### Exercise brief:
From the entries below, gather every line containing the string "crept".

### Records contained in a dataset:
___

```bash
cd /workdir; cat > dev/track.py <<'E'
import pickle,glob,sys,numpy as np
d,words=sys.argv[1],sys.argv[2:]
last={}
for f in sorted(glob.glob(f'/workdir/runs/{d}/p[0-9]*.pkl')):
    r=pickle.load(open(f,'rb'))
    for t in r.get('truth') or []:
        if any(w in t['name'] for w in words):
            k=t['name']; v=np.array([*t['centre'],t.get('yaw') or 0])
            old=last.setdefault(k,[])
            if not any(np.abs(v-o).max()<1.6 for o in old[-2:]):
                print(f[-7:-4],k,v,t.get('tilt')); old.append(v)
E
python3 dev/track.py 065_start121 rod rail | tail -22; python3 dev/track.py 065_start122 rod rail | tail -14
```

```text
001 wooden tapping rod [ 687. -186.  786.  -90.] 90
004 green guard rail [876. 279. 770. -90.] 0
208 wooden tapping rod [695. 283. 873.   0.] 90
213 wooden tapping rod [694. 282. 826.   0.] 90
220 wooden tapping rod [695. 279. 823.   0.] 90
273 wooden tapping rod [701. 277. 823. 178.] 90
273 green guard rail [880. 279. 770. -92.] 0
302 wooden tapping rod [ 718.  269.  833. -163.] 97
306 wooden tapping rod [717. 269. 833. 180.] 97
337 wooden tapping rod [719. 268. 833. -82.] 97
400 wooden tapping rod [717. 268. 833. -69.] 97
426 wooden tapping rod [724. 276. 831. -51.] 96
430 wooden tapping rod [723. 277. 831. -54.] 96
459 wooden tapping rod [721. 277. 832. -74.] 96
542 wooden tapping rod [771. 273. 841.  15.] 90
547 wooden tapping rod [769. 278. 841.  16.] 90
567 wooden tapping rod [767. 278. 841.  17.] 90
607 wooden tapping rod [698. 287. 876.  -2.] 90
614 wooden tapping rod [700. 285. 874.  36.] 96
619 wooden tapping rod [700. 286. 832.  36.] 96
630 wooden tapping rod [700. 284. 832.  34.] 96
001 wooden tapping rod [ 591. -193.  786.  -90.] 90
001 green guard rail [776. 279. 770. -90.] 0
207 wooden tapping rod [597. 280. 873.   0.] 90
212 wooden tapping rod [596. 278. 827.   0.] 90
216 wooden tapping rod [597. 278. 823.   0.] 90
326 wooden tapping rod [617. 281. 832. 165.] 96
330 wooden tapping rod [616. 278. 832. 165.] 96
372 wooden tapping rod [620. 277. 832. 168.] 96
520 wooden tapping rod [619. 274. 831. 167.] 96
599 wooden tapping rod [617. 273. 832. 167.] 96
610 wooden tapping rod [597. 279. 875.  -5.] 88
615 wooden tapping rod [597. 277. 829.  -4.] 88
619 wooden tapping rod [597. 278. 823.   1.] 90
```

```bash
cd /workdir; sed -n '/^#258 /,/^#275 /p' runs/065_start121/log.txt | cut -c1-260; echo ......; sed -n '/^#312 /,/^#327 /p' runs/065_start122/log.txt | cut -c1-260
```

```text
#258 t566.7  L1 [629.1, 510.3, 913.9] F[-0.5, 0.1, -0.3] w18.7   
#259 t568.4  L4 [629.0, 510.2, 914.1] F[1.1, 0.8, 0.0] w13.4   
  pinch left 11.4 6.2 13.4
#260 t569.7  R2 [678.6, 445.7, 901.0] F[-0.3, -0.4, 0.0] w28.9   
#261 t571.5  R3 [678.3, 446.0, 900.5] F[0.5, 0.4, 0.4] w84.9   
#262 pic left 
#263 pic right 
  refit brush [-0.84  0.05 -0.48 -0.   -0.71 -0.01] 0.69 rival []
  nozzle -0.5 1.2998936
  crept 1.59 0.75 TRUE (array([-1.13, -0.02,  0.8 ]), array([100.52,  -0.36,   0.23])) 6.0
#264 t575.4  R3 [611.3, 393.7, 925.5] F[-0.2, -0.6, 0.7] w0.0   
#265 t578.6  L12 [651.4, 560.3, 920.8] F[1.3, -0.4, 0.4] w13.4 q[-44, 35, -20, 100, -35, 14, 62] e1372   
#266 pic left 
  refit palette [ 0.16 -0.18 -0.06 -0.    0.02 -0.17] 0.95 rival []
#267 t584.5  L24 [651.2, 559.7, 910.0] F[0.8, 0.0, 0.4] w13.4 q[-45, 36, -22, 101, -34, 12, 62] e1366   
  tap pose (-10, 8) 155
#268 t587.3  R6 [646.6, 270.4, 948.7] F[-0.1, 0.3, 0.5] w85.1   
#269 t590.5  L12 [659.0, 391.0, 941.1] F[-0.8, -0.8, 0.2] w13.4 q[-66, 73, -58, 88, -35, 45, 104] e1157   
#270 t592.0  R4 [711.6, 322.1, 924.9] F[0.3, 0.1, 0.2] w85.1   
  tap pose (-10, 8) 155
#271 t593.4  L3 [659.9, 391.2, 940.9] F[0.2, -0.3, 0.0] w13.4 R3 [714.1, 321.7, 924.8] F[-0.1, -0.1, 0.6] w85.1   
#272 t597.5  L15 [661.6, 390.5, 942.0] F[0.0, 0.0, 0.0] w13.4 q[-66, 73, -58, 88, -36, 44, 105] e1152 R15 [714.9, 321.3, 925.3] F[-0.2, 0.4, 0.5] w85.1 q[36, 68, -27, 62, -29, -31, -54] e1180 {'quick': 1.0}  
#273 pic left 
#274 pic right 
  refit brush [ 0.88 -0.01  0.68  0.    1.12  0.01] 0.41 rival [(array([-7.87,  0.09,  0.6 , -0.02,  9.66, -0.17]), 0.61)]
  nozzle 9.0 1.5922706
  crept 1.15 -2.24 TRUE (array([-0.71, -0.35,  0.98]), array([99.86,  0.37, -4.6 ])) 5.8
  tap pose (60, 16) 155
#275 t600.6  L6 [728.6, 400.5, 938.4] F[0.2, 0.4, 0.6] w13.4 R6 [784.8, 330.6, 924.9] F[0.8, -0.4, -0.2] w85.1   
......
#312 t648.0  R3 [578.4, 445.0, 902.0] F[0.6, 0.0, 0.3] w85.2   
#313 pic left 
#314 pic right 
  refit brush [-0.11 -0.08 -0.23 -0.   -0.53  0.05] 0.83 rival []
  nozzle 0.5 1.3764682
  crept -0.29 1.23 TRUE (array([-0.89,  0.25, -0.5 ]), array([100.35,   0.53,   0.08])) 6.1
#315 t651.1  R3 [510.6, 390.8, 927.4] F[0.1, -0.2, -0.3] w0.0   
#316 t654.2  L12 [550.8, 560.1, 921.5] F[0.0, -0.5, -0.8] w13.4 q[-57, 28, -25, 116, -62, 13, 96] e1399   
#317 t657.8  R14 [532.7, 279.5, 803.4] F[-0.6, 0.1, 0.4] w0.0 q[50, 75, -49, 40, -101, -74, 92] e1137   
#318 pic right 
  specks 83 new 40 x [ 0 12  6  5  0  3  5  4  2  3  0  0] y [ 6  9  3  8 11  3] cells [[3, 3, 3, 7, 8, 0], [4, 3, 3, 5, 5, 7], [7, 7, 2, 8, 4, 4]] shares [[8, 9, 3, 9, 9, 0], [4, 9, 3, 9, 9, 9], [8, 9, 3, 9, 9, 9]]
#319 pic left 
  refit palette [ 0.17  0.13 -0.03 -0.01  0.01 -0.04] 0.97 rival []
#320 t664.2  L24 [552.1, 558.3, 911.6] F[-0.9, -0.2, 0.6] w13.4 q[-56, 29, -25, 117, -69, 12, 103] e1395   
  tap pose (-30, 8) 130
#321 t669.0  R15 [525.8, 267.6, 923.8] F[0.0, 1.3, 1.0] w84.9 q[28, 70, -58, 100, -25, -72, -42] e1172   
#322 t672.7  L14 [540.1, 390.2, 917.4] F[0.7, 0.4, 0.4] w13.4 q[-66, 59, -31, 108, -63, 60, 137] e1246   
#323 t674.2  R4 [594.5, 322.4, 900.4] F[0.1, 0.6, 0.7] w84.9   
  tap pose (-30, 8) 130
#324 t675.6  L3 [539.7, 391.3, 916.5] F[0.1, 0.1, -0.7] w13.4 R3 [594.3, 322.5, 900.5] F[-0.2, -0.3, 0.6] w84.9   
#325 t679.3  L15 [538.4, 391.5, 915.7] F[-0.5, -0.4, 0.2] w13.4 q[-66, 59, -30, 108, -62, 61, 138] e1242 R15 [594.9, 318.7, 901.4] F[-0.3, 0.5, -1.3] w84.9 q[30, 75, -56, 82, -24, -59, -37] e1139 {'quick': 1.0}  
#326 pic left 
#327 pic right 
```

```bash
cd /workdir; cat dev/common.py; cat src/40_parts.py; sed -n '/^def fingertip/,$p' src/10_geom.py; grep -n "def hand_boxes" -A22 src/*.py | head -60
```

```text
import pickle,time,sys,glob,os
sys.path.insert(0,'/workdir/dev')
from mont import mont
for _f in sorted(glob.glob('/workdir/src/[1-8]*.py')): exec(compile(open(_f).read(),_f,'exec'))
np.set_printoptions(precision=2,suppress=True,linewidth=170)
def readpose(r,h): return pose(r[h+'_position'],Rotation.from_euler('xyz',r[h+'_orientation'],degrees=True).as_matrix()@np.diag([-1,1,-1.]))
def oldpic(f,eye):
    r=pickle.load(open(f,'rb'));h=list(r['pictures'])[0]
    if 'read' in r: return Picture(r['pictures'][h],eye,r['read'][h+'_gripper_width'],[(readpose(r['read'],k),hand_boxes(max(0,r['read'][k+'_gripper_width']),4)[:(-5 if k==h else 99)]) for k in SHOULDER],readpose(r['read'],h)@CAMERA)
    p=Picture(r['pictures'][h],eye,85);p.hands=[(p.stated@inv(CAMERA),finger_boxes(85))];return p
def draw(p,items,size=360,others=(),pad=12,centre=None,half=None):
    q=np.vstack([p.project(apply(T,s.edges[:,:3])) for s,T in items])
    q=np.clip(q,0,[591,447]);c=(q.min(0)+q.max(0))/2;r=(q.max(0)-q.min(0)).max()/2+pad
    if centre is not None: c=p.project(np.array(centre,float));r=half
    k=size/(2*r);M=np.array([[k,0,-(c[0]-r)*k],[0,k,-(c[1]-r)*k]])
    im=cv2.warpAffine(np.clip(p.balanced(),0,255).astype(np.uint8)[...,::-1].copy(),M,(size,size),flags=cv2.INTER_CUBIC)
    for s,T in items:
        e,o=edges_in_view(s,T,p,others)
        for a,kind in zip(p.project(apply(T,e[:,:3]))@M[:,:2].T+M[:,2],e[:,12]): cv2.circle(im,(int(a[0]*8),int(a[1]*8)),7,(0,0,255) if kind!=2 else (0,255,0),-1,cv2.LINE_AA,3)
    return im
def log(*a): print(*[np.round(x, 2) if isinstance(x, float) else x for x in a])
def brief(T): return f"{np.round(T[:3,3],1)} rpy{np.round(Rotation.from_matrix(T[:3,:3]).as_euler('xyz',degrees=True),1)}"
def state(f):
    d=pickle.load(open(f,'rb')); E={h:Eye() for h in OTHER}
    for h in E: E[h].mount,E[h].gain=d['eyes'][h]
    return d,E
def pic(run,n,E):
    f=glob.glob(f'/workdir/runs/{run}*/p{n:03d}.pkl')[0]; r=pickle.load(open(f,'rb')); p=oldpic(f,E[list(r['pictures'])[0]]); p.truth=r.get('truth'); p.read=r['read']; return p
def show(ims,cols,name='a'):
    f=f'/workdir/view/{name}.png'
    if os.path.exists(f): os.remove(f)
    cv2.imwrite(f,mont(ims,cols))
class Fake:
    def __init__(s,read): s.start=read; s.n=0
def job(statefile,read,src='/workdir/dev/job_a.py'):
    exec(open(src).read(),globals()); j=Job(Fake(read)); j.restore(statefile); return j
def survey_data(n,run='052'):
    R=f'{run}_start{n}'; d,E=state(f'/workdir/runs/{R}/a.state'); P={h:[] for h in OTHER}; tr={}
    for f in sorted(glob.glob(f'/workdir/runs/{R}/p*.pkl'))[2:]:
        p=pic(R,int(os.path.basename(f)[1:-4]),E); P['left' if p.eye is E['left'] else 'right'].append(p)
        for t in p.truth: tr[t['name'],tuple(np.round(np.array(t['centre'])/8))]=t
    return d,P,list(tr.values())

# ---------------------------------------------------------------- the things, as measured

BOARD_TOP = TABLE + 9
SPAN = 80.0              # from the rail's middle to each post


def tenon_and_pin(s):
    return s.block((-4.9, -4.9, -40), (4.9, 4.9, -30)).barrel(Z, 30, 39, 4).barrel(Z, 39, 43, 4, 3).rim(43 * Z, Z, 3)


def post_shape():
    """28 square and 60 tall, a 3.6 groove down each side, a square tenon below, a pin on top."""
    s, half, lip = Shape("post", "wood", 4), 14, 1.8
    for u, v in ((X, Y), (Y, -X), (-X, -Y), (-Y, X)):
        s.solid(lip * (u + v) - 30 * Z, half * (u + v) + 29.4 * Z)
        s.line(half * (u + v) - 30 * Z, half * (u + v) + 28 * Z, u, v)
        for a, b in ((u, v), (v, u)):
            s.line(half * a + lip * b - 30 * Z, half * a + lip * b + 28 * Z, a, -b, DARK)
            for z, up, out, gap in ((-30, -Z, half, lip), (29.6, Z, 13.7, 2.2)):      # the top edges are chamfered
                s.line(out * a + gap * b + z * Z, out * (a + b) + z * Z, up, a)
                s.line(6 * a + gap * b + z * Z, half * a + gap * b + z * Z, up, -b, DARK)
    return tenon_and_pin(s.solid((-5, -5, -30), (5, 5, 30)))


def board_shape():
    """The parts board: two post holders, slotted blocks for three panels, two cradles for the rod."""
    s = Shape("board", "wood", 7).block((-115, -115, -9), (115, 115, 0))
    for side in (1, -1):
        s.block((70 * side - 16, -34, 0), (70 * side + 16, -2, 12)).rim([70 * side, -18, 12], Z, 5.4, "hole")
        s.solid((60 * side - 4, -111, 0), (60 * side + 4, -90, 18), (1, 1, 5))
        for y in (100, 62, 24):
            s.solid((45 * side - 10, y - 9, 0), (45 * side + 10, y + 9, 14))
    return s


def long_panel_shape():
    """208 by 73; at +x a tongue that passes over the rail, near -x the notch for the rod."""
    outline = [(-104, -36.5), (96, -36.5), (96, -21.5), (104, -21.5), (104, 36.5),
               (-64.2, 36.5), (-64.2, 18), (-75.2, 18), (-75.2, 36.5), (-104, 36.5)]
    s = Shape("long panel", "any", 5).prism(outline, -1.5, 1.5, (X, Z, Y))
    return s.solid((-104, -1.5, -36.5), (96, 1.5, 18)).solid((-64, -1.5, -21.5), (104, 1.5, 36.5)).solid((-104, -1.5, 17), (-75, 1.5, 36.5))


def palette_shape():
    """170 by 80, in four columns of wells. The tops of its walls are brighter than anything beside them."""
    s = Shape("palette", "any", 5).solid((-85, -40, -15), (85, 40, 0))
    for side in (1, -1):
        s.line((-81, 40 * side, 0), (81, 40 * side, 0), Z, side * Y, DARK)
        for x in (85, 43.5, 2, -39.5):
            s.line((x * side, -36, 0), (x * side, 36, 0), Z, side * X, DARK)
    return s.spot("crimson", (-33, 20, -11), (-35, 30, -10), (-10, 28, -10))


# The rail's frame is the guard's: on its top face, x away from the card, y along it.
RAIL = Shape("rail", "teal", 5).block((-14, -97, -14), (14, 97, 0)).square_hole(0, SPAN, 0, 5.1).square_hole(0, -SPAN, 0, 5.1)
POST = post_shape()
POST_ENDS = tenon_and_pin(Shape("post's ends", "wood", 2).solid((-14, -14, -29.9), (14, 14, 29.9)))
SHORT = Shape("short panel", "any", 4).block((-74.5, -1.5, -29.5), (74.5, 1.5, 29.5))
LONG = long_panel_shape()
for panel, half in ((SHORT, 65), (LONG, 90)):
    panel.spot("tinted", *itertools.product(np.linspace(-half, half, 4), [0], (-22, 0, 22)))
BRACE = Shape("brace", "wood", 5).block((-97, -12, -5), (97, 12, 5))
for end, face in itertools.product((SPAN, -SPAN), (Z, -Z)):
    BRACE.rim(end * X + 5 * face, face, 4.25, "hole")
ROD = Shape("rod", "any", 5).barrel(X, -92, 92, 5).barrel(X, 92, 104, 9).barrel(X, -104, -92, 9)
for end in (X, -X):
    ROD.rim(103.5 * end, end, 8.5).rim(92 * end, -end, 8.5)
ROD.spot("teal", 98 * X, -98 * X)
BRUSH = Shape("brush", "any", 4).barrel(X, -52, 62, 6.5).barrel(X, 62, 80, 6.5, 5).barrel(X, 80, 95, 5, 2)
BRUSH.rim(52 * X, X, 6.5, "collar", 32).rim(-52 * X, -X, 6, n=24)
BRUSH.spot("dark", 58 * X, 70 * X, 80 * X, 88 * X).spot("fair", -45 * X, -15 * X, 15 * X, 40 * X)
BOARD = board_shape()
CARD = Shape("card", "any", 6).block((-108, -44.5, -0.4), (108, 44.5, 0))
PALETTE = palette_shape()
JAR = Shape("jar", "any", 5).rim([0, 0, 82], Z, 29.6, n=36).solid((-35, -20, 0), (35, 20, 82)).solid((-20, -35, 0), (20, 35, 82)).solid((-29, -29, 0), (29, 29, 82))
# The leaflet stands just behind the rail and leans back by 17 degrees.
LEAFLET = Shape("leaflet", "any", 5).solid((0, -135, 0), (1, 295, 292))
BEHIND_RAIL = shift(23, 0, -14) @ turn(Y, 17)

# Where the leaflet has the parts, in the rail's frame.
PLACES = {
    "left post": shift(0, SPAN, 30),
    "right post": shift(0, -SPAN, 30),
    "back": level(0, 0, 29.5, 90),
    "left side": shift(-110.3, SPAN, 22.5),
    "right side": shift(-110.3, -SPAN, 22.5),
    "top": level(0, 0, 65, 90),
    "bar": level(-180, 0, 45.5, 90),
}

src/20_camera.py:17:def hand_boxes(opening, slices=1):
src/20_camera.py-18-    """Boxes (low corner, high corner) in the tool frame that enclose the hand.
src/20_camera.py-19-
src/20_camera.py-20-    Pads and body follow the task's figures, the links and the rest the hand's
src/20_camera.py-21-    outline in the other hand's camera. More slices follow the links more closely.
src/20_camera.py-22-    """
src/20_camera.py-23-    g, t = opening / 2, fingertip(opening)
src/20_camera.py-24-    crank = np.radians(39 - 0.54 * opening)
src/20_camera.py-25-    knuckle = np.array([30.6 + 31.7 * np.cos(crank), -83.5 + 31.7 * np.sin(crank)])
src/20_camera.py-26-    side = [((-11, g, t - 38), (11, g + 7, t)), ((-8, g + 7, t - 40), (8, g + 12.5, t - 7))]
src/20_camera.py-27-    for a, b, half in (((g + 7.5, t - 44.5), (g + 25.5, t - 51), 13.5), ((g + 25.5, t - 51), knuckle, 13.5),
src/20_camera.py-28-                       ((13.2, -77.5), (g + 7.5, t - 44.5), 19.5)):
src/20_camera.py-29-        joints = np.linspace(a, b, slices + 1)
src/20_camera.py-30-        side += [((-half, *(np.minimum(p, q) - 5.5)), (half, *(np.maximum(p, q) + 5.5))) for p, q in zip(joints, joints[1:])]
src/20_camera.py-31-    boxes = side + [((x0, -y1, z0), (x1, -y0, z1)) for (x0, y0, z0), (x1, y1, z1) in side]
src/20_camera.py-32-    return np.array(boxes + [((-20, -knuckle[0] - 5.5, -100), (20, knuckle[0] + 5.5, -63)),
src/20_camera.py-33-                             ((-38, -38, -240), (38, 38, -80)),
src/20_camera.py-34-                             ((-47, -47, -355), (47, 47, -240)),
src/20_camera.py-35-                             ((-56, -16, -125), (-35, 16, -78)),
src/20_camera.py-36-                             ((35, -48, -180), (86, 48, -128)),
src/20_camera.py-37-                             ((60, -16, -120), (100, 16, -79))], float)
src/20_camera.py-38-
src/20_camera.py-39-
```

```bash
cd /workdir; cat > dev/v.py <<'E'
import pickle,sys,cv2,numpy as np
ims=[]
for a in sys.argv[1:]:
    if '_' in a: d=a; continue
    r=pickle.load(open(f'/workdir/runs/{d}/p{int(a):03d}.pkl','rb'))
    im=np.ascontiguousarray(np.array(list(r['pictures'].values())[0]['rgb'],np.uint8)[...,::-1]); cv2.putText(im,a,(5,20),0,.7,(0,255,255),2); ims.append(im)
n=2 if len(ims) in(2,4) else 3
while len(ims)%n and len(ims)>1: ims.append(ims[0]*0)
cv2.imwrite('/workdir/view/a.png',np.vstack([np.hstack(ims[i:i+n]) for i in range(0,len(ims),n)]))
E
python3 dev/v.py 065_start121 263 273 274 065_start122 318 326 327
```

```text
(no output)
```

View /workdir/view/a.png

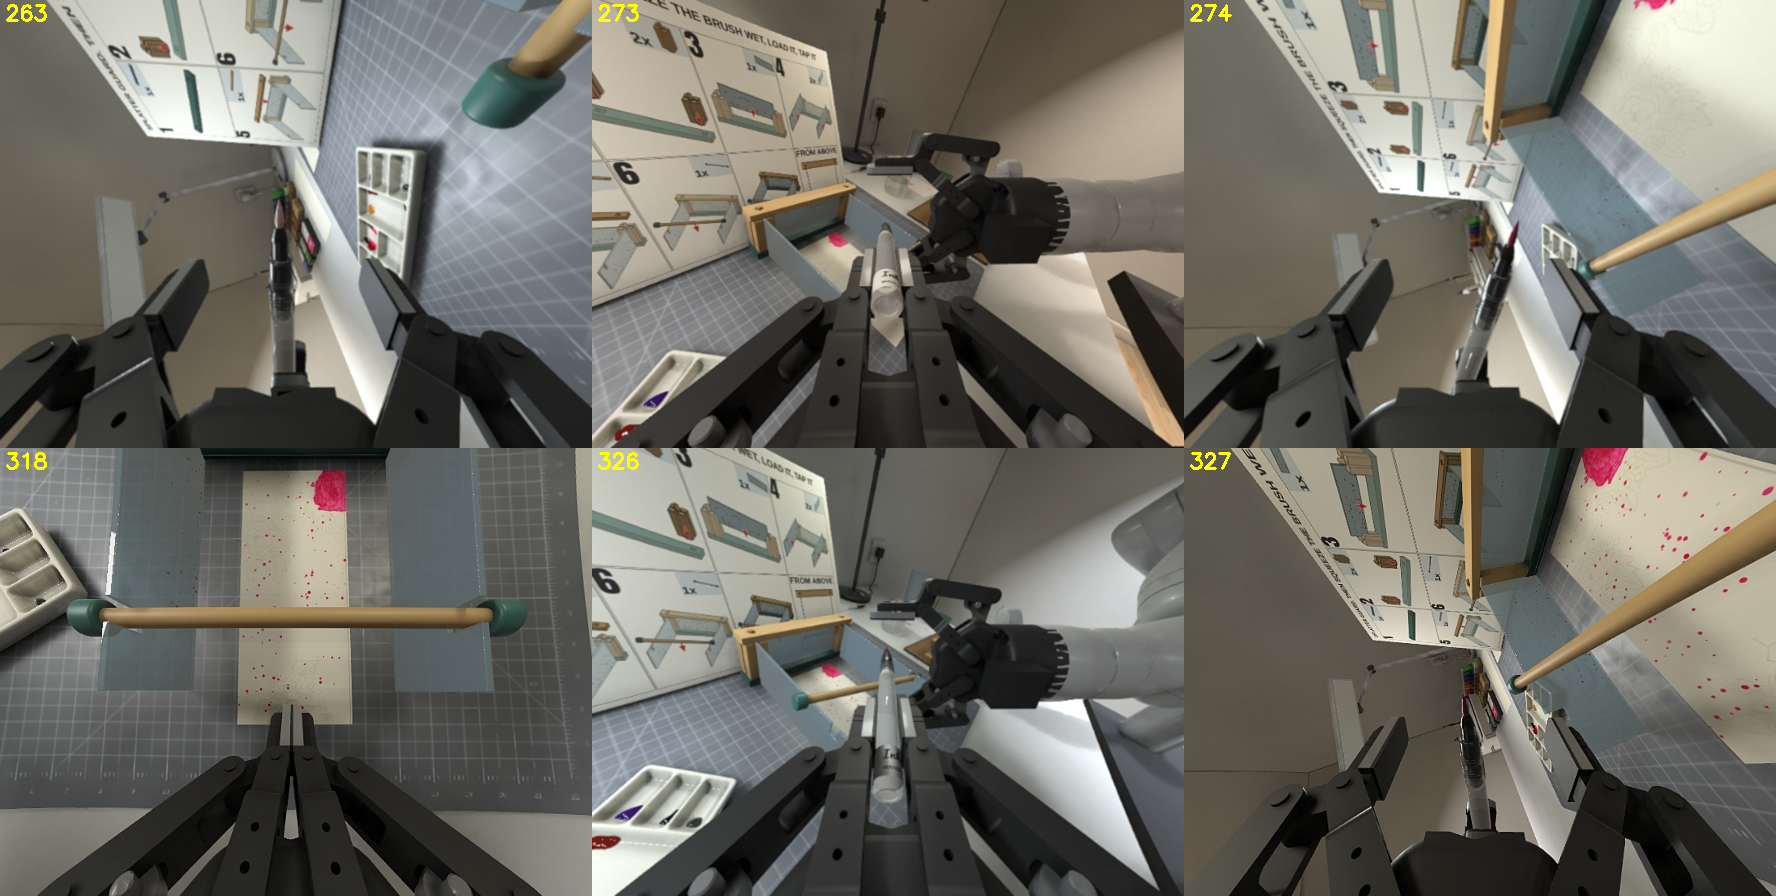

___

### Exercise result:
  crept 1.59 0.75 TRUE (array([-1.13, -0.02,  0.8 ]), array([100.52,  -0.36,   0.23])) 6.0
  crept 1.15 -2.24 TRUE (array([-0.71, -0.35,  0.98]), array([99.86,  0.37, -4.6 ])) 5.8
  crept -0.29 1.23 TRUE (array([-0.89,  0.25, -0.5 ]), array([100.35,   0.53,   0.08])) 6.1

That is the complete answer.